The war itself was a travesty and a shameful land-grab on the parts of the allies. Not satisfied with "liberating" their own lands, they invaded, raped, plundered, pillaged, sacked, and entirely ruined Florida. Happily for Cuba and Porto Rico, they saw the writing on the wall and repudiated the Constitution, reverting themselves back to their pre-revolution status as independent states. Both could sense the onslaught of the Vikings in full berserk mode and threw themselves on the mercy of the FK and NAL. Fortunately for the northern and western thirds of Florida proper, the NAL and the Aonstat Eire, respectively, occupied those lands. Now, East and West Florida are again NAL provinces (they were originally NAL provinces, seized by Spain and carried over into F-C after the 1898 War); and the Irish Zone of Control in the western third of Florida is recuperating well.
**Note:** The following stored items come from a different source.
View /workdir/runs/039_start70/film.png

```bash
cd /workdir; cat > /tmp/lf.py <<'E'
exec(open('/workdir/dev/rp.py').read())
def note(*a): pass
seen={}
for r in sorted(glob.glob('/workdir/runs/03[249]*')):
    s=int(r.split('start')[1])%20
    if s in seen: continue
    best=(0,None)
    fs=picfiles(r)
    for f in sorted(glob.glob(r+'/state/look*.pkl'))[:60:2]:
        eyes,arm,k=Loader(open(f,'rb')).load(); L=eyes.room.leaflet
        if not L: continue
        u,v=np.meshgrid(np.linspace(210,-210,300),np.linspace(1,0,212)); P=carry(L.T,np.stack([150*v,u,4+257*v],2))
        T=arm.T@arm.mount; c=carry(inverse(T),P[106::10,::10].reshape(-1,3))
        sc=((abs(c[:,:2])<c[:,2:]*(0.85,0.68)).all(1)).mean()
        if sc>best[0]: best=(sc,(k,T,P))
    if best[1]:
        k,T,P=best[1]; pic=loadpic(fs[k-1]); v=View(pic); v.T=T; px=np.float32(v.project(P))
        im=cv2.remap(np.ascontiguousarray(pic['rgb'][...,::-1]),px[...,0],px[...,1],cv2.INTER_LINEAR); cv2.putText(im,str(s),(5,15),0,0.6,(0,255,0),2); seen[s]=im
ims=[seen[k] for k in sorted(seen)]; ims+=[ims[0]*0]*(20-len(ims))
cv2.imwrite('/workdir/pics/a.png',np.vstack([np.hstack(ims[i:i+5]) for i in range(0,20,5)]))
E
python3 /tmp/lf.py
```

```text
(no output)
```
Sadly, to the shameful injury of the Viking invasions was added a horrible injury of RTC occupation. A bumbling and ineffectual lot of do-nothings they have been. Tens of thousands of eastern Floridians are still living in concentration camps / relocation camps / settlement barrios or whatever it is the occupiers are calling the places these days. Florida has, of course, also been hit hard by hurricanes the last couple years, and people are simply shuttled from a hurricane devastated war relocation camp to a new hurricane relocation camp. 2008 will probably prove no different.
Mr Bush has spoken out loudly and clearly about the NAL's involvement in the coup that toppled his government and also against the RTC for its lackluster performance as occupiers. He currently lives in, I believe, Oregon; but he also goes home to Massacheussetts from time to time to visit family.
The members of the Bush family "portrayed badly" are Jorge Bush, former dictator of Tejas, and Jaime Bush, former president of Florida-Caribbea and now something of a peace advocate and spokesman for the remaining Floridians still living under European occupation. If we examine the histories of the countries over which they governed, we clearly see that they presided over two really rotten systems. In Jaime's case, it seems to have been not entirely his fault; he seems to have been given little choice. Also, in Jaime's case, the international effort which stopped him didn't universally lead to improvement in the lives of the Floridians or anyone else in the region.
Yes, this is correct. Mr Jaime presided over a rather corrupt Florida-Caribbea, which he was forcefully trying to reform. He had many successes (one of which is the free press, which has outlived both the Republic and the Scandinavian / RTC attempts to shut it down. We don't hear a lot out of Florida these days, but it is clear when what we're hearing is from official channels or from the free press of Florida. The monied aristocracy and the wealthy members of the Cortes hampered his efforts at reform. It is thought that some of them were in cahoots with the Americans in planning the coup.